The objectives of the project were to:
1) isolate synaptic ectosomes from human T cells and determine their molecular composition.
Our initial proposal for a method to capture and isolate synaptic ectosomes was not successful, but we were able to work out an alternative approach based on use of plain glass beads and fluorescence based particle sorting, which can be carried out at a high speed. With this method, we have performed unbiased proteomics analysis of vesicles from human T cells and a candidate based analysis of antibody staining of the vesicles to determine their internal and surface composition. We have also used super-resolution microscopy to determine the composition of vesicles and the distributions of four proteins- the T cell antigen receptor, tetherin, CD40L and ICOS in relation to the vesicles. This has been done using 3-color storm, which is a state of the art methods that is superior to the correlative light and electron microscopy approach we applied in our initial description of synaptic ectosomes.
2) determine the functional impact of synaptic ectosomes on the antigen presenting cell.
We have also started to evaluate the function of the vesicles isolated from single T cells by imaging the response of human dendritic cells. We have been able to verify potent dendritic cell activation that is dependent upon CD40L carried in the synaptic ectosomes in the presence of CD40 in the eliciting bilayer.

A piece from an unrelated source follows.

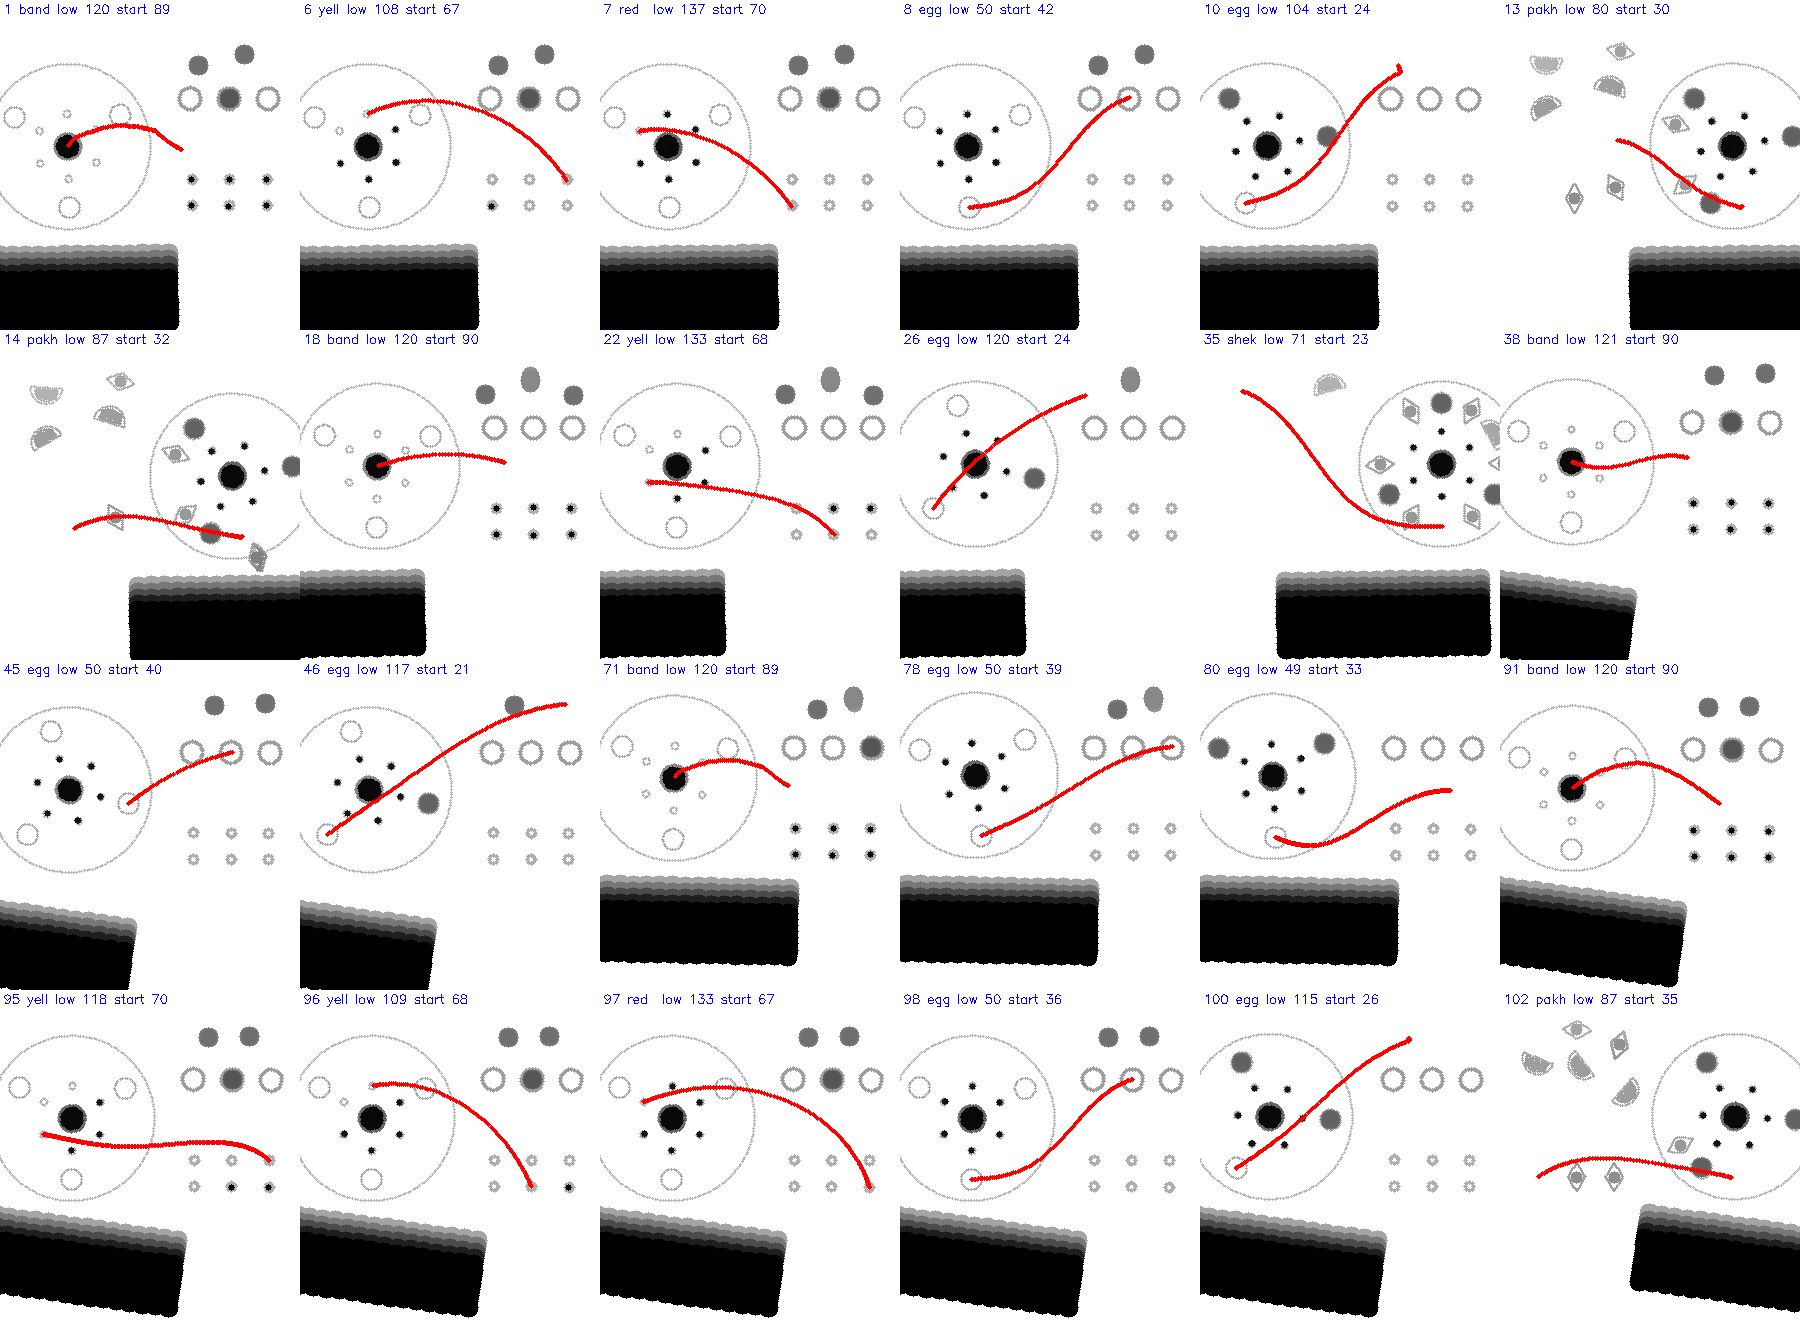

3) use gene targeting to control the process in vivo to understand its role in T function of helper, cytotoxic and regulatory T cells.
We have obtained and backcrossed TSG101 conditional knockout mice onto the B6 background and will be ready to start in vivo experiments soon.
The demonstration that CD40L is in synaptic ectosomes has immediate implications for vaccine design. There was already a notion in the field that CD40L, which exists in nature at a trimer, was insufficient for some functions and various artificial ways to increases its valence results in higher activity. Our results suggest that CD40L resides on vesicles with TCR that are transferred to B cells in the germinal center. Thus, the natural form of CD40L may have an even higher valence than various synthetic constructs with up to 12 CD40L monomers per unit.
The method that we are currently using allows us to capture vesicles that are otherwise normally directly consumed by antigen presenting cells. Thus, its an intercepted message that allows us to spy on the communication between T cells and B cells. This mode of communication was not previously appreciated and our ability to eavesdrop on this process will give us a new tool in developing new biomimetic therapies.